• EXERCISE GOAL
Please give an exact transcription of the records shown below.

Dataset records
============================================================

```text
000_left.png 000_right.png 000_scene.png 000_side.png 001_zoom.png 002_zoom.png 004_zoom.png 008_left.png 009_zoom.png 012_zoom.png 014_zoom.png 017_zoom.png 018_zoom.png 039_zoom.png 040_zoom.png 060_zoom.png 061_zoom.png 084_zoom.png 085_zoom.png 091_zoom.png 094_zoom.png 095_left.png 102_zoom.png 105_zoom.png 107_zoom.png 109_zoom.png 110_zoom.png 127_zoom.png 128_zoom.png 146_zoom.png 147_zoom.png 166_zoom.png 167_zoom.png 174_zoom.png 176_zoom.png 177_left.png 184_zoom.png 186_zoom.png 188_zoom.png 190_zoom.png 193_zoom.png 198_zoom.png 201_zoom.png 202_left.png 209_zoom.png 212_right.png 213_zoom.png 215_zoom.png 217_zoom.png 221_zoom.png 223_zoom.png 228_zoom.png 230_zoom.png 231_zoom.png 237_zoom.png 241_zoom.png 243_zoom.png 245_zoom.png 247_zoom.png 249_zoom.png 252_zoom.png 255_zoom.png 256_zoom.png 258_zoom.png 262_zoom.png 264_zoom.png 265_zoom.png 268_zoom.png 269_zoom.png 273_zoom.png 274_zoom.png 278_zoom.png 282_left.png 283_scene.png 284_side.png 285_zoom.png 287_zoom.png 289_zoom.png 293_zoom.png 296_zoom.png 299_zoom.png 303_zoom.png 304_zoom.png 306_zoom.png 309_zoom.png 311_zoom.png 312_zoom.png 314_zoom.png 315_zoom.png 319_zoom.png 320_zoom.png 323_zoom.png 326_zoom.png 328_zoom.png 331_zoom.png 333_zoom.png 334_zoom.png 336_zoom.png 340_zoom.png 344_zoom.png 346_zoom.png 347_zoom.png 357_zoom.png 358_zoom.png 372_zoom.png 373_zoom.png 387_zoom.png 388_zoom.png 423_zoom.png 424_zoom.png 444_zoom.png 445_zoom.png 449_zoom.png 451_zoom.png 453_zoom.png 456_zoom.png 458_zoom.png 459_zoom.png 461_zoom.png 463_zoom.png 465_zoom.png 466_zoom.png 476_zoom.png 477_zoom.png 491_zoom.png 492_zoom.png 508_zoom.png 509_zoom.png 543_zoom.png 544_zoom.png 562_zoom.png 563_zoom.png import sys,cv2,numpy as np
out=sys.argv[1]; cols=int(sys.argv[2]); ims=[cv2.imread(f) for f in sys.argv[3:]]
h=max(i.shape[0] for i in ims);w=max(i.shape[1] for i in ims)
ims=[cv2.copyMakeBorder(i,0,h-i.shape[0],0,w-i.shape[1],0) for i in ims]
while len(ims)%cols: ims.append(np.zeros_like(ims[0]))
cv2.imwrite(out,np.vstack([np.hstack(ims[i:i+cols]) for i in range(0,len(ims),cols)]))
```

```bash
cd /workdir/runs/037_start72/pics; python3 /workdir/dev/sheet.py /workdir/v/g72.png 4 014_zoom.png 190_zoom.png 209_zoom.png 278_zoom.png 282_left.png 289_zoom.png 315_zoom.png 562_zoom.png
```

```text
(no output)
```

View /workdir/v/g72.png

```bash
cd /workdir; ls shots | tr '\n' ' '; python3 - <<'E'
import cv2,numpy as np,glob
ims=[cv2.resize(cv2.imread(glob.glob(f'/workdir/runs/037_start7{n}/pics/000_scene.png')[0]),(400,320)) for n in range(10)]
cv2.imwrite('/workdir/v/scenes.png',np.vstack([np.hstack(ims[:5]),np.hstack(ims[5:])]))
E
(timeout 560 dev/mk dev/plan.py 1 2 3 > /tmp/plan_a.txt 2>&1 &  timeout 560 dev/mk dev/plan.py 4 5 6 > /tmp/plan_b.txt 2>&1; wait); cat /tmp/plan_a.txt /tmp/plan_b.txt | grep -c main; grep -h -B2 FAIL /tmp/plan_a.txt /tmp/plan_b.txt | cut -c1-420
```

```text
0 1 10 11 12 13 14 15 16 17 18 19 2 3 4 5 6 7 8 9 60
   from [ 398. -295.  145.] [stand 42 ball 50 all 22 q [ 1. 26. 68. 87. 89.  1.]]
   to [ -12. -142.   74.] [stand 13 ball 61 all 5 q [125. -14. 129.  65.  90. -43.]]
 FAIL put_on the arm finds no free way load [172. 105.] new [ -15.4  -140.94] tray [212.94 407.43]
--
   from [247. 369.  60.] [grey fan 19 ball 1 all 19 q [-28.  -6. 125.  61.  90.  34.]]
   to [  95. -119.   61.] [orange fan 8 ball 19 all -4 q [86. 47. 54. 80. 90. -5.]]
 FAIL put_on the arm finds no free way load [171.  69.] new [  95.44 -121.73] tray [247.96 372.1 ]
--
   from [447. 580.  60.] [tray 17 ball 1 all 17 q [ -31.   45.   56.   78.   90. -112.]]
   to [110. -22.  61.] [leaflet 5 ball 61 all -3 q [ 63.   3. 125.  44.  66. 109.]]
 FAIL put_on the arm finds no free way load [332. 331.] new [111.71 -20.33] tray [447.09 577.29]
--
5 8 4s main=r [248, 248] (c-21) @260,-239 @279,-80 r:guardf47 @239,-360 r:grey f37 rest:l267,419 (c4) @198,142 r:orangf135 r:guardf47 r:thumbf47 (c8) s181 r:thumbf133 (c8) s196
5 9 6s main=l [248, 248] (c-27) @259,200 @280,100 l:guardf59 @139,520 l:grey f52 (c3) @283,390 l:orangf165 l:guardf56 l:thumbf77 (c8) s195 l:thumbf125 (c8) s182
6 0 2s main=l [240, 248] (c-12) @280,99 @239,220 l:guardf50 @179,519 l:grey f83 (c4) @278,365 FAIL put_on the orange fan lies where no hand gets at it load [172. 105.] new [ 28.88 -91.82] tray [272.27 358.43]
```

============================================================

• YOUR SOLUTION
```text
000_left.png 000_right.png 000_scene.png 000_side.png 001_zoom.png 002_zoom.png 004_zoom.png 008_left.png 009_zoom.png 012_zoom.png 014_zoom.png 017_zoom.png 018_zoom.png 039_zoom.png 040_zoom.png 060_zoom.png 061_zoom.png 084_zoom.png 085_zoom.png 091_zoom.png 094_zoom.png 095_left.png 102_zoom.png 105_zoom.png 107_zoom.png 109_zoom.png 110_zoom.png 127_zoom.png 128_zoom.png 146_zoom.png 147_zoom.png 166_zoom.png 167_zoom.png 174_zoom.png 176_zoom.png 177_left.png 184_zoom.png 186_zoom.png 188_zoom.png 190_zoom.png 193_zoom.png 198_zoom.png 201_zoom.png 202_left.png 209_zoom.png 212_right.png 213_zoom.png 215_zoom.png 217_zoom.png 221_zoom.png 223_zoom.png 228_zoom.png 230_zoom.png 231_zoom.png 237_zoom.png 241_zoom.png 243_zoom.png 245_zoom.png 247_zoom.png 249_zoom.png 252_zoom.png 255_zoom.png 256_zoom.png 258_zoom.png 262_zoom.png 264_zoom.png 265_zoom.png 268_zoom.png 269_zoom.png 273_zoom.png 274_zoom.png 278_zoom.png 282_left.png 283_scene.png 284_side.png 285_zoom.png 287_zoom.png 289_zoom.png 293_zoom.png 296_zoom.png 299_zoom.png 303_zoom.png 304_zoom.png 306_zoom.png 309_zoom.png 311_zoom.png 312_zoom.png 314_zoom.png 315_zoom.png 319_zoom.png 320_zoom.png 323_zoom.png 326_zoom.png 328_zoom.png 331_zoom.png 333_zoom.png 334_zoom.png 336_zoom.png 340_zoom.png 344_zoom.png 346_zoom.png 347_zoom.png 357_zoom.png 358_zoom.png 372_zoom.png 373_zoom.png 387_zoom.png 388_zoom.png 423_zoom.png 424_zoom.png 444_zoom.png 445_zoom.png 449_zoom.png 451_zoom.png 453_zoom.png 456_zoom.png 458_zoom.png 459_zoom.png 461_zoom.png 463_zoom.png 465_zoom.png 466_zoom.png 476_zoom.png 477_zoom.png 491_zoom.png 492_zoom.png 508_zoom.png 509_zoom.png 543_zoom.png 544_zoom.png 562_zoom.png 563_zoom.png import sys,cv2,numpy as np
out=sys.argv[1]; cols=int(sys.argv[2]); ims=[cv2.imread(f) for f in sys.argv[3:]]
h=max(i.shape[0] for i in ims);w=max(i.shape[1] for i in ims)
ims=[cv2.copyMakeBorder(i,0,h-i.shape[0],0,w-i.shape[1],0) for i in ims]
while len(ims)%cols: ims.append(np.zeros_like(ims[0]))
cv2.imwrite(out,np.vstack([np.hstack(ims[i:i+cols]) for i in range(0,len(ims),cols)]))
```

```bash
cd /workdir/runs/037_start72/pics; python3 /workdir/dev/sheet.py /workdir/v/g72.png 4 014_zoom.png 190_zoom.png 209_zoom.png 278_zoom.png 282_left.png 289_zoom.png 315_zoom.png 562_zoom.png
```

```text
(no output)
```

View /workdir/v/g72.png

```bash
cd /workdir; ls shots | tr '\n' ' '; python3 - <<'E'
import cv2,numpy as np,glob
ims=[cv2.resize(cv2.imread(glob.glob(f'/workdir/runs/037_start7{n}/pics/000_scene.png')[0]),(400,320)) for n in range(10)]
cv2.imwrite('/workdir/v/scenes.png',np.vstack([np.hstack(ims[:5]),np.hstack(ims[5:])]))
E
(timeout 560 dev/mk dev/plan.py 1 2 3 > /tmp/plan_a.txt 2>&1 &  timeout 560 dev/mk dev/plan.py 4 5 6 > /tmp/plan_b.txt 2>&1; wait); cat /tmp/plan_a.txt /tmp/plan_b.txt | grep -c main; grep -h -B2 FAIL /tmp/plan_a.txt /tmp/plan_b.txt | cut -c1-420
```

```text
0 1 10 11 12 13 14 15 16 17 18 19 2 3 4 5 6 7 8 9 60
   from [ 398. -295.  145.] [stand 42 ball 50 all 22 q [ 1. 26. 68. 87. 89.  1.]]
   to [ -12. -142.   74.] [stand 13 ball 61 all 5 q [125. -14. 129.  65.  90. -43.]]
 FAIL put_on the arm finds no free way load [172. 105.] new [ -15.4  -140.94] tray [212.94 407.43]
--
   from [247. 369.  60.] [grey fan 19 ball 1 all 19 q [-28.  -6. 125.  61.  90.  34.]]
   to [  95. -119.   61.] [orange fan 8 ball 19 all -4 q [86. 47. 54. 80. 90. -5.]]
 FAIL put_on the arm finds no free way load [171.  69.] new [  95.44 -121.73] tray [247.96 372.1 ]
--
   from [447. 580.  60.] [tray 17 ball 1 all 17 q [ -31.   45.   56.   78.   90. -112.]]
   to [110. -22.  61.] [leaflet 5 ball 61 all -3 q [ 63.   3. 125.  44.  66. 109.]]
 FAIL put_on the arm finds no free way load [332. 331.] new [111.71 -20.33] tray [447.09 577.29]
--
5 8 4s main=r [248, 248] (c-21) @260,-239 @279,-80 r:guardf47 @239,-360 r:grey f37 rest:l267,419 (c4) @198,142 r:orangf135 r:guardf47 r:thumbf47 (c8) s181 r:thumbf133 (c8) s196
5 9 6s main=l [248, 248] (c-27) @259,200 @280,100 l:guardf59 @139,520 l:grey f52 (c3) @283,390 l:orangf165 l:guardf56 l:thumbf77 (c8) s195 l:thumbf125 (c8) s182
6 0 2s main=l [240, 248] (c-12) @280,99 @239,220 l:guardf50 @179,519 l:grey f83 (c4) @278,365 FAIL put_on the orange fan lies where no hand gets at it load [172. 105.] new [ 28.88 -91.82] tray [272.27 358.43]
```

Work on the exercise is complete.